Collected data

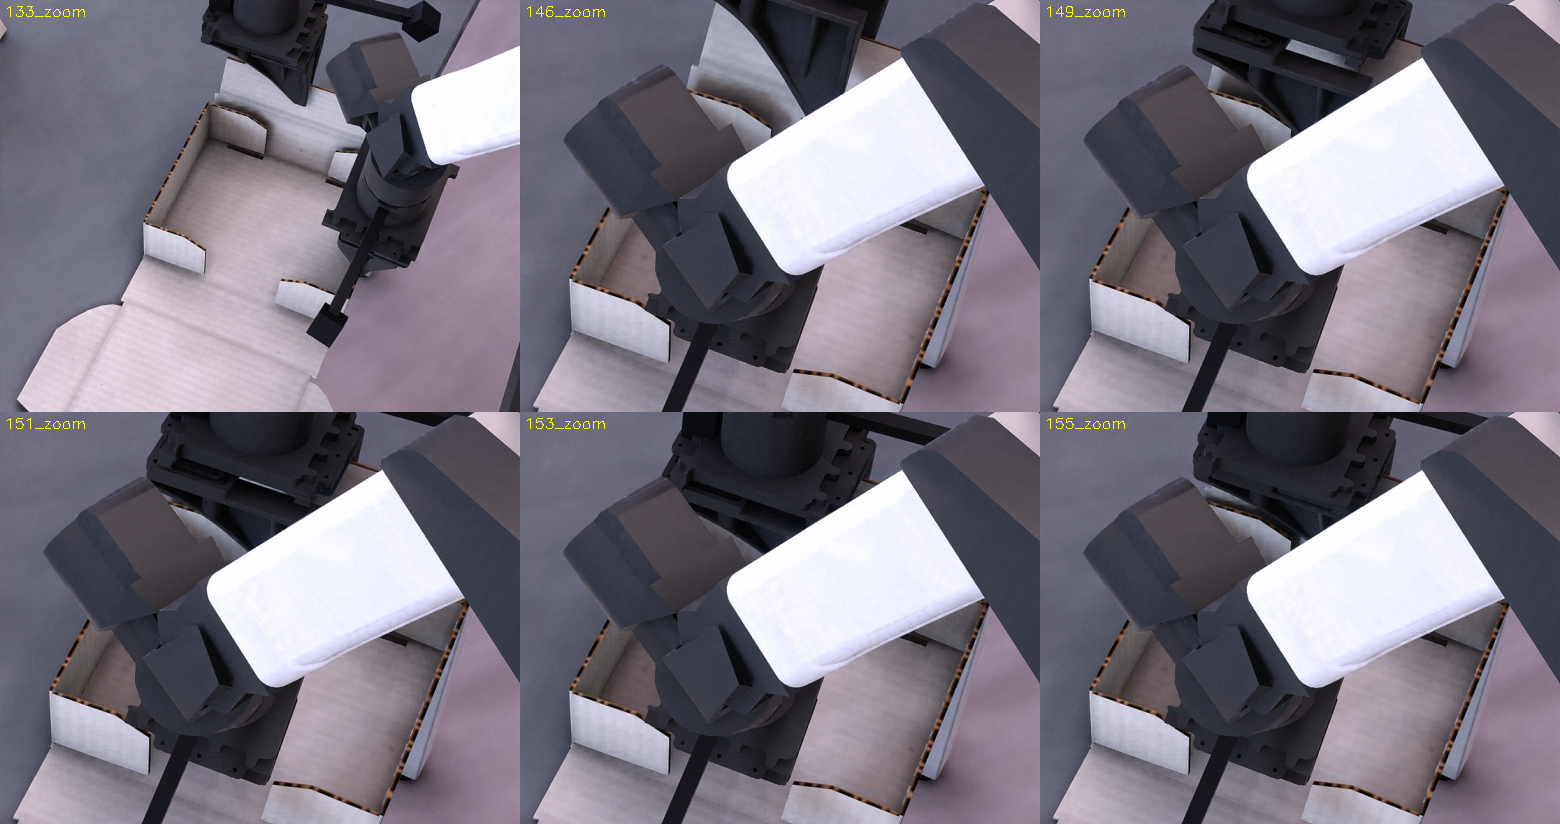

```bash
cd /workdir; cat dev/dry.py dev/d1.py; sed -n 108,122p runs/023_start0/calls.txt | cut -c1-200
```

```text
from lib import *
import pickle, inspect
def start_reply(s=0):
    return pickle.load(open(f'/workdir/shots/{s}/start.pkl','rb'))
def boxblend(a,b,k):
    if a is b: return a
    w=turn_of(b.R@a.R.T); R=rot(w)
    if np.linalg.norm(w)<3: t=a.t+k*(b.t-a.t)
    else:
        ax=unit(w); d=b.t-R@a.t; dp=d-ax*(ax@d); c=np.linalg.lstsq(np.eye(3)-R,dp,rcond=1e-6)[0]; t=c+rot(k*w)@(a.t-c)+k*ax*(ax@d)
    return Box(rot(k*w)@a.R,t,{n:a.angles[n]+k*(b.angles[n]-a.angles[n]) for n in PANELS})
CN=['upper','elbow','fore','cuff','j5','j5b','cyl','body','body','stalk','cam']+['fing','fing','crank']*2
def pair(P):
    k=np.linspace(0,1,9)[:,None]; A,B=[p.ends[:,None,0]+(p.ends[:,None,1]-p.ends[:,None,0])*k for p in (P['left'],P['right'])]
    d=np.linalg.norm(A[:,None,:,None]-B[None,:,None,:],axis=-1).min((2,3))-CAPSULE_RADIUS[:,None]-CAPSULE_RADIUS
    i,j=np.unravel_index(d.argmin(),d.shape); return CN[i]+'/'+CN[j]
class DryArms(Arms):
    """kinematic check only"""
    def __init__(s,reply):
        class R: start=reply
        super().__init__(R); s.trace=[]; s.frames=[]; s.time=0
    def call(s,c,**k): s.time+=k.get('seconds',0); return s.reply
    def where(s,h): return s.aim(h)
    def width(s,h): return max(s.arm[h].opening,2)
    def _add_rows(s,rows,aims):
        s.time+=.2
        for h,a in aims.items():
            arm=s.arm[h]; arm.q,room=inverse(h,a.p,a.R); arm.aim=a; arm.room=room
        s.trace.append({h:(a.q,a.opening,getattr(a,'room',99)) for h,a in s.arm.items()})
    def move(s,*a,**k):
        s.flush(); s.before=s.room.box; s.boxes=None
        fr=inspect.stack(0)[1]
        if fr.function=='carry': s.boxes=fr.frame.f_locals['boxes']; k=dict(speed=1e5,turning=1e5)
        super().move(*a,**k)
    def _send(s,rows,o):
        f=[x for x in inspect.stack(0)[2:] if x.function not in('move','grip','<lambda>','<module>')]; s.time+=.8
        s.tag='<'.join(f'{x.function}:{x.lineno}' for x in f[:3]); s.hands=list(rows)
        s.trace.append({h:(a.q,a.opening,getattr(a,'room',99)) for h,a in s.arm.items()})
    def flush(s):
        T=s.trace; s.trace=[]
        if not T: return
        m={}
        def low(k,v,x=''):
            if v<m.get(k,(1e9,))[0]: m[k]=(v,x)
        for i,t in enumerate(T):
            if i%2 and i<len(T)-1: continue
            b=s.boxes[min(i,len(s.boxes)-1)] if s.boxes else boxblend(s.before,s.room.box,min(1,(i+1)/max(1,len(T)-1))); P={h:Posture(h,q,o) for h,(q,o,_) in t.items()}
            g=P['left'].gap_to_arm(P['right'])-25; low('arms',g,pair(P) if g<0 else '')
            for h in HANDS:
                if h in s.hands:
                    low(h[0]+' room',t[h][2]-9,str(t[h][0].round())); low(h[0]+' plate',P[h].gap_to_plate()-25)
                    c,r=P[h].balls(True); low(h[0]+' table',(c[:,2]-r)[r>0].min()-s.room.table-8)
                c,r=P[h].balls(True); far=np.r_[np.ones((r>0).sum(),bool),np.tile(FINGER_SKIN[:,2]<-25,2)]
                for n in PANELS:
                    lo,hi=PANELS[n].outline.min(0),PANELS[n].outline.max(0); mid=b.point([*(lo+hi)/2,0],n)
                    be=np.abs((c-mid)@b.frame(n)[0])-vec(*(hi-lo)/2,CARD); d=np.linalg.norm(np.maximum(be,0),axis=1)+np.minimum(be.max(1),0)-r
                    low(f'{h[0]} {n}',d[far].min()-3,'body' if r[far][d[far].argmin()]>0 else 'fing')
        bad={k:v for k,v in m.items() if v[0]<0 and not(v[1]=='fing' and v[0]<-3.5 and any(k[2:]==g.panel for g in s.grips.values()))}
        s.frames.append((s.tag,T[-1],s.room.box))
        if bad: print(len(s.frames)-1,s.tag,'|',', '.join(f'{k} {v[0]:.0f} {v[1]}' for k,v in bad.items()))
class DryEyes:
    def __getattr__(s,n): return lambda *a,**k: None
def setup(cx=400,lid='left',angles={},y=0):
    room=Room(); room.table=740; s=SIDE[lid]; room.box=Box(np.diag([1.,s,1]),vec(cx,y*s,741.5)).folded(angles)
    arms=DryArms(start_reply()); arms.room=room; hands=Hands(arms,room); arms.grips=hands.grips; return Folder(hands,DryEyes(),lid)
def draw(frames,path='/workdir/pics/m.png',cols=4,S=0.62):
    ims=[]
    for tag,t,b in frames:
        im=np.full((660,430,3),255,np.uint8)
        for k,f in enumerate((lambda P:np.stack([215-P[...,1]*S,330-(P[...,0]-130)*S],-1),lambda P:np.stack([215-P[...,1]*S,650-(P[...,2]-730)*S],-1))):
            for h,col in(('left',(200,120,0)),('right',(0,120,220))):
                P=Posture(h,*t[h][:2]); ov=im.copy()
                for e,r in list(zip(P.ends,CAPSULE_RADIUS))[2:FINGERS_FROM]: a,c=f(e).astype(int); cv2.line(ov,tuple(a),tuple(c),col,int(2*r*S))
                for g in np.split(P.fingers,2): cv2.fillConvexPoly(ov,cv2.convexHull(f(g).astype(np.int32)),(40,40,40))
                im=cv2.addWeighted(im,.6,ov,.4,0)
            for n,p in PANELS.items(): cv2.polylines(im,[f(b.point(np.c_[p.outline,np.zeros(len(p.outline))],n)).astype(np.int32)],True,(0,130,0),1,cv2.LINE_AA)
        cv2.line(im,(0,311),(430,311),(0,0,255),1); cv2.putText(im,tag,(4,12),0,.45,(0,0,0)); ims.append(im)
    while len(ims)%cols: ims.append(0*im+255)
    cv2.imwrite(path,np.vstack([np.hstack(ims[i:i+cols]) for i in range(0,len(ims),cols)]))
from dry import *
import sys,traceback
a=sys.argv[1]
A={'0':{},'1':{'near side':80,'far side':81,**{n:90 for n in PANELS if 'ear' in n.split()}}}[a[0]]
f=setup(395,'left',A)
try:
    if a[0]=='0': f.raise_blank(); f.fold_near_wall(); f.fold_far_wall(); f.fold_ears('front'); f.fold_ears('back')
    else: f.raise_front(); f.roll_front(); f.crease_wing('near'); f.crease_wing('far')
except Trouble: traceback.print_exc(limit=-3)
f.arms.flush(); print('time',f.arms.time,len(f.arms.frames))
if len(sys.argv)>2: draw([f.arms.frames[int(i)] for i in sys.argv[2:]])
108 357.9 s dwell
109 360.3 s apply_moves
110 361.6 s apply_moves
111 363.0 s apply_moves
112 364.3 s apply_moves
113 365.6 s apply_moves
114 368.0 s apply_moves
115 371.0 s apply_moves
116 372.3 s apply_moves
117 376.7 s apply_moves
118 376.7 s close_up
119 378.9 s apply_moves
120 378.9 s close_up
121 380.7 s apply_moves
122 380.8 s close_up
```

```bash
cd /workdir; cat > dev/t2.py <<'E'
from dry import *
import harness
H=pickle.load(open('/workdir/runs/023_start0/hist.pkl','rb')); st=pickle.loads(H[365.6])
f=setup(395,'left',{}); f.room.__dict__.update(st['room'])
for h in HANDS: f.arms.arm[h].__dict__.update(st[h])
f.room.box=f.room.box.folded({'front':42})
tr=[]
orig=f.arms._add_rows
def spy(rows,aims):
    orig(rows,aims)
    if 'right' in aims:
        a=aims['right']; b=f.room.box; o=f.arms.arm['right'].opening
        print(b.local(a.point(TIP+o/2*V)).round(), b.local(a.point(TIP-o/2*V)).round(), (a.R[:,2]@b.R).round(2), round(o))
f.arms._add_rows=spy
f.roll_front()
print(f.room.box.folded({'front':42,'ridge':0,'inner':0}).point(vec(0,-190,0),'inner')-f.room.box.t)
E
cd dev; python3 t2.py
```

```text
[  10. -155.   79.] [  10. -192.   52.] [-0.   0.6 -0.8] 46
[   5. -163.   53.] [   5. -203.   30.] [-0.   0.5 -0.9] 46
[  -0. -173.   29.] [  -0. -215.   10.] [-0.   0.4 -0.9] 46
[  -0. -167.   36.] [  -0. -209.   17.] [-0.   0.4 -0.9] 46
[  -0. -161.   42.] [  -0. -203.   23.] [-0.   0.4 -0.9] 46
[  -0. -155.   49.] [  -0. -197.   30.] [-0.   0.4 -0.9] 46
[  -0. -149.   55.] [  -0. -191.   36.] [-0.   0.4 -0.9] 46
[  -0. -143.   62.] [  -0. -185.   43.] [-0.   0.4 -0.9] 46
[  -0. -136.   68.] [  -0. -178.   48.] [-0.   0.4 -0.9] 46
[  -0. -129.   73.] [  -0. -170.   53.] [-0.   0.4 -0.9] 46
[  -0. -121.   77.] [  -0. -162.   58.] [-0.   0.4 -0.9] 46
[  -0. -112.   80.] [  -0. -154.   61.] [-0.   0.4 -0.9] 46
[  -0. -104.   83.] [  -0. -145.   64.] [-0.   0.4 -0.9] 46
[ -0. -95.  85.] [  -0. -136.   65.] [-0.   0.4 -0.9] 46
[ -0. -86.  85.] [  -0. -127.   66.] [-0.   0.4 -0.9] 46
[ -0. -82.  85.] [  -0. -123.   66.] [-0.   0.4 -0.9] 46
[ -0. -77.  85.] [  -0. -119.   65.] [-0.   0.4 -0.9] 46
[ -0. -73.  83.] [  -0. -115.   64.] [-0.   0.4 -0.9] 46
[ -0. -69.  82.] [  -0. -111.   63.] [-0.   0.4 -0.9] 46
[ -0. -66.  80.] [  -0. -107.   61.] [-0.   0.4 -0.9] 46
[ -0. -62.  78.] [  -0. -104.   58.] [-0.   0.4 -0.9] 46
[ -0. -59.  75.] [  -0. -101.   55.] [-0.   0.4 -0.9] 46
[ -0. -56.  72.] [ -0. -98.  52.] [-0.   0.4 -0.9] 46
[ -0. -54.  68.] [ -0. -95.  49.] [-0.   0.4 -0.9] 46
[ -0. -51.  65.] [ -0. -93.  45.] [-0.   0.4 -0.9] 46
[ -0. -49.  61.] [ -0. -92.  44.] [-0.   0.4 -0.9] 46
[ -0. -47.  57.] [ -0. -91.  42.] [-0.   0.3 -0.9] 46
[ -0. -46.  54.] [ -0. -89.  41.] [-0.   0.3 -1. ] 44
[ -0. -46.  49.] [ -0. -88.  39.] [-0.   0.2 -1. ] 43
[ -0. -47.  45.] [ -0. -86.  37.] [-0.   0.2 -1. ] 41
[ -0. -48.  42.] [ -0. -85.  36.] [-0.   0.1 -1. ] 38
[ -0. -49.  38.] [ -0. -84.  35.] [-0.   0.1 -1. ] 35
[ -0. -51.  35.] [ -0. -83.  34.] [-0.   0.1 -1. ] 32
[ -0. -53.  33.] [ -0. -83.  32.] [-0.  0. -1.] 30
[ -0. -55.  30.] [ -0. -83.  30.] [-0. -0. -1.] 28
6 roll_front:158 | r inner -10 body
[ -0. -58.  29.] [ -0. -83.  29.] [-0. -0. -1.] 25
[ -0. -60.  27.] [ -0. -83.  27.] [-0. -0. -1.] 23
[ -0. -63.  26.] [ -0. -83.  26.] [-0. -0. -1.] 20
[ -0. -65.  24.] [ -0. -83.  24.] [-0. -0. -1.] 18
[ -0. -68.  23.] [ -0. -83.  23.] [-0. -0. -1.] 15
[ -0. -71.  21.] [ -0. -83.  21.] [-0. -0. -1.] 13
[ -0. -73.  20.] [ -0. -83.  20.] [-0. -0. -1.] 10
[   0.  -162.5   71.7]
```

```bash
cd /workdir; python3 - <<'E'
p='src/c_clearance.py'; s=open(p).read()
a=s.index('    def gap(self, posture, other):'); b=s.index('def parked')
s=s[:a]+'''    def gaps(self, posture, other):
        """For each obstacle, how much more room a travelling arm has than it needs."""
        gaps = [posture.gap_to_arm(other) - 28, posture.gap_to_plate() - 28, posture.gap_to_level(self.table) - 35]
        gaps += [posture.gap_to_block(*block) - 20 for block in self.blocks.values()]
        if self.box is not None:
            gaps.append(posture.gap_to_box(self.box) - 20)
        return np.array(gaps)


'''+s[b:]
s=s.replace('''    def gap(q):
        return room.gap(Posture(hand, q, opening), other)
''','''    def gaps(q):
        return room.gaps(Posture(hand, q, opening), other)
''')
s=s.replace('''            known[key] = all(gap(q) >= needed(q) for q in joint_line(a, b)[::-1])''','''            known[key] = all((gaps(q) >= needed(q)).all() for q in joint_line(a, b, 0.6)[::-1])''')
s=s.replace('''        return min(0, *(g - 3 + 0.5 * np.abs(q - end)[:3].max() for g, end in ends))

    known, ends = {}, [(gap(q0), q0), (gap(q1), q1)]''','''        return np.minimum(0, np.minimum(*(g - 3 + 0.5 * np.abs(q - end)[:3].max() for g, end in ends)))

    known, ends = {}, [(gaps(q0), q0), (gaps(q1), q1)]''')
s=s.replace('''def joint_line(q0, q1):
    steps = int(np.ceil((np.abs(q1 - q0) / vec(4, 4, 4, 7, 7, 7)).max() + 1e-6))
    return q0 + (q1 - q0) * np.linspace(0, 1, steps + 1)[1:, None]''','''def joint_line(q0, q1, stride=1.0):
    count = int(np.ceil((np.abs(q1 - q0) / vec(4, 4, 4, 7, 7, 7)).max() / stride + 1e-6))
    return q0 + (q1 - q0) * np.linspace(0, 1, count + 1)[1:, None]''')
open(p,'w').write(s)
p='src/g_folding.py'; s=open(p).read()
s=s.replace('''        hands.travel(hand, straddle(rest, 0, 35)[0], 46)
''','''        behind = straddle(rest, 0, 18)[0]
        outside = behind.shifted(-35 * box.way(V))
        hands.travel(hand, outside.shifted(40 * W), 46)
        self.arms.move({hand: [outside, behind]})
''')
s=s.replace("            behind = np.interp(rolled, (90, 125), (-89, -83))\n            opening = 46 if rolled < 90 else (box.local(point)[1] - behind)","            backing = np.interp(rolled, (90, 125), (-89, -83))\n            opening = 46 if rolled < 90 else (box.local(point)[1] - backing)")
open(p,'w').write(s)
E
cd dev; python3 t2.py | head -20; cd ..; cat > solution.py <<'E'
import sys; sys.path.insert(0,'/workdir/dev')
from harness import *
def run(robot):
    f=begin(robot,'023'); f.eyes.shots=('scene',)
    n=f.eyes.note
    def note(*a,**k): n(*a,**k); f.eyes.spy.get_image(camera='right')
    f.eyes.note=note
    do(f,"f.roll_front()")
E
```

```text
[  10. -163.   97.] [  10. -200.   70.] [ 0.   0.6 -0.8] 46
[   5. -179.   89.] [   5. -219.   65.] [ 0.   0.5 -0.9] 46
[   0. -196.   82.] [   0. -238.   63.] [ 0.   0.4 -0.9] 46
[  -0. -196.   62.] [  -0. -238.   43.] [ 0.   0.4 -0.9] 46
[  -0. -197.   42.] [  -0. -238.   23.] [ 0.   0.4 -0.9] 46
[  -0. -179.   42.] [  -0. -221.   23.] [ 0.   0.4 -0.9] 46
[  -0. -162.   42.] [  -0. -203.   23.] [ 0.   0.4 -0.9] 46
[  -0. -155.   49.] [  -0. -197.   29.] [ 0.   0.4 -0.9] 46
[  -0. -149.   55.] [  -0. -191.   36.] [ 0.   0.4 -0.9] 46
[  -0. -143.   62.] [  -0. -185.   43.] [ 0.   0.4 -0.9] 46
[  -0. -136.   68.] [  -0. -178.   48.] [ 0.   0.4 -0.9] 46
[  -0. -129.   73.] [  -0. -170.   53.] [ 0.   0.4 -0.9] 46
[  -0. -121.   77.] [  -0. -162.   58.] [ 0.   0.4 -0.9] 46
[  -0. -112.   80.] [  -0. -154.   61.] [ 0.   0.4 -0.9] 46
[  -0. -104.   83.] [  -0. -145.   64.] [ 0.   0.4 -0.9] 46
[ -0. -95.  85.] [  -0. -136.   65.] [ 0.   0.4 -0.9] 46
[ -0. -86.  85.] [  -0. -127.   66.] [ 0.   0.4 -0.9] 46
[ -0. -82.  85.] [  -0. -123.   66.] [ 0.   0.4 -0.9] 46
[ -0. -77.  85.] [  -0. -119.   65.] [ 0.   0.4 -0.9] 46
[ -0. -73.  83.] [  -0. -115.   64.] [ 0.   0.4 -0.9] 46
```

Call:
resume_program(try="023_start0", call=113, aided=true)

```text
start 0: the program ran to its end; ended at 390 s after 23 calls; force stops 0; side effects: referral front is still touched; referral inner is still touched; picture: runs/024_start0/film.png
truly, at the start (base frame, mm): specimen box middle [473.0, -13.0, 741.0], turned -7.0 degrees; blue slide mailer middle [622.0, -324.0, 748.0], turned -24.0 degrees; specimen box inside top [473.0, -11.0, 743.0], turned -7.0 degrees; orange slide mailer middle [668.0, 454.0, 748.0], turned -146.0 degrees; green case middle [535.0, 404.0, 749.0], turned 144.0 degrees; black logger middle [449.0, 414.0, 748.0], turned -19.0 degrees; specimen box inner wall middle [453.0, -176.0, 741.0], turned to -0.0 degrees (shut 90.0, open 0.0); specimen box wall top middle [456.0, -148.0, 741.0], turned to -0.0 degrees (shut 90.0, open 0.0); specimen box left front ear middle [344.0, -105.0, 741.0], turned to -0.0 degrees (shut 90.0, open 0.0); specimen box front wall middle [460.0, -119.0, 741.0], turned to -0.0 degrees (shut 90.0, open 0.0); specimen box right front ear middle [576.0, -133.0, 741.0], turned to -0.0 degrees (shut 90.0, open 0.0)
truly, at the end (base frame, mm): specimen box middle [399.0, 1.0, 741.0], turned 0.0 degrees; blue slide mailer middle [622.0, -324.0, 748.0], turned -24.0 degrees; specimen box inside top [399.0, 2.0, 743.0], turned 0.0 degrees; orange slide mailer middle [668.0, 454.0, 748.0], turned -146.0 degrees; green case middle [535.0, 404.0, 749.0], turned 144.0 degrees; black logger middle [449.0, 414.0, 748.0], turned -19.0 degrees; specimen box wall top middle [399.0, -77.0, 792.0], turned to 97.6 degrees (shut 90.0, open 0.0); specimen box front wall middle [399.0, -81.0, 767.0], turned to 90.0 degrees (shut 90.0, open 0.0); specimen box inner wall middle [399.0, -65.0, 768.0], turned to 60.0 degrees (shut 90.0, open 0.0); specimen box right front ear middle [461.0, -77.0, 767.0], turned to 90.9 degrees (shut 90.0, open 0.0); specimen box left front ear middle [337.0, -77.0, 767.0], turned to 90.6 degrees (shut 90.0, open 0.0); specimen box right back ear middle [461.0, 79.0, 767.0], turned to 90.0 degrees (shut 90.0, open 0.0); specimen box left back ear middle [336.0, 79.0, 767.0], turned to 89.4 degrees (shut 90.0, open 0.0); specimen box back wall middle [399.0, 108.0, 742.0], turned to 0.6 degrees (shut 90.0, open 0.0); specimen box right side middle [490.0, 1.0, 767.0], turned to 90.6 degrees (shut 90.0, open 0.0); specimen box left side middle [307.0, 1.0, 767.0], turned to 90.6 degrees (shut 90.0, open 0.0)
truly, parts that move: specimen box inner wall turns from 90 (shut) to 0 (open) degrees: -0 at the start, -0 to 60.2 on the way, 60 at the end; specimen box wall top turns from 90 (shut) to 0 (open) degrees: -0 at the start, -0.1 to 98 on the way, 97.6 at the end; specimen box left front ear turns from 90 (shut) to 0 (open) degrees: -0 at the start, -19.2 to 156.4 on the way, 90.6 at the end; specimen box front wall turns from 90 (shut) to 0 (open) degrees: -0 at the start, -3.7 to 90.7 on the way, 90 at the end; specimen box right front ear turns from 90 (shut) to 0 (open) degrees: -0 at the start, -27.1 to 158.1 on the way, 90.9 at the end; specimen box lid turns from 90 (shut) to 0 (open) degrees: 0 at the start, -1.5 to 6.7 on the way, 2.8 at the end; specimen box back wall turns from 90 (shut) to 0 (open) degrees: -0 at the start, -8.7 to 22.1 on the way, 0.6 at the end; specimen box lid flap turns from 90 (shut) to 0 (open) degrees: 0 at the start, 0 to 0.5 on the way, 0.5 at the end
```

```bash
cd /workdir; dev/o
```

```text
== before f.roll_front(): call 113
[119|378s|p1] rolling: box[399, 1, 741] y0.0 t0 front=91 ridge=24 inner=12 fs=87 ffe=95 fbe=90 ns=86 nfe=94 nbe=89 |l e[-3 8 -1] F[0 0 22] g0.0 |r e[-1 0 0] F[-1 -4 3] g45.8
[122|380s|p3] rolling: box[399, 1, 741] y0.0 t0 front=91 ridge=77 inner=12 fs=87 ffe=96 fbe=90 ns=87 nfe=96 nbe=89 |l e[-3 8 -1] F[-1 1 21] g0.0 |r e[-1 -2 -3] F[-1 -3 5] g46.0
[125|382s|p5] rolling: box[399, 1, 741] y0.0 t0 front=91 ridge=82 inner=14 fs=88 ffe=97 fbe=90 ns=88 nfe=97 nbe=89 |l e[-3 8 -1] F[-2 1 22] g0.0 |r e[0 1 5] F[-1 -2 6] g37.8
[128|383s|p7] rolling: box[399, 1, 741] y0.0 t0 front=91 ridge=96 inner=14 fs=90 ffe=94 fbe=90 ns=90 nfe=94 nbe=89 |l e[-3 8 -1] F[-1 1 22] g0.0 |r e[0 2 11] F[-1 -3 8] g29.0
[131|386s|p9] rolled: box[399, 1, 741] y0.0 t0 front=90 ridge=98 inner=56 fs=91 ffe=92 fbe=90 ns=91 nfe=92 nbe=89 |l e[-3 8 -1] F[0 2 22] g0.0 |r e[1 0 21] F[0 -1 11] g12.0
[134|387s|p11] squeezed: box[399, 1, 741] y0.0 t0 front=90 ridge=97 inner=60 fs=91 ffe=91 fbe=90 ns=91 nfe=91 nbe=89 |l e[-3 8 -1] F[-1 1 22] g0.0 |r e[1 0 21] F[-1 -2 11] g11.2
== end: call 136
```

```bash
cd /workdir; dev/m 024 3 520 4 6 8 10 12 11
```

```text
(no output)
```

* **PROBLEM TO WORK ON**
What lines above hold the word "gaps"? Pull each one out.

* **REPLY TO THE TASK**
s=s[:a]+'''    def gaps(self, posture, other):
        gaps = [posture.gap_to_arm(other) - 28, posture.gap_to_plate() - 28, posture.gap_to_level(self.table) - 35]
        gaps += [posture.gap_to_block(*block) - 20 for block in self.blocks.values()]
            gaps.append(posture.gap_to_box(self.box) - 20)
        return np.array(gaps)
''','''    def gaps(q):
        return room.gaps(Posture(hand, q, opening), other)
s=s.replace('''            known[key] = all(gap(q) >= needed(q) for q in joint_line(a, b)[::-1])''','''            known[key] = all((gaps(q) >= needed(q)).all() for q in joint_line(a, b, 0.6)[::-1])''')
    known, ends = {}, [(gaps(q0), q0), (gaps(q1), q1)]''')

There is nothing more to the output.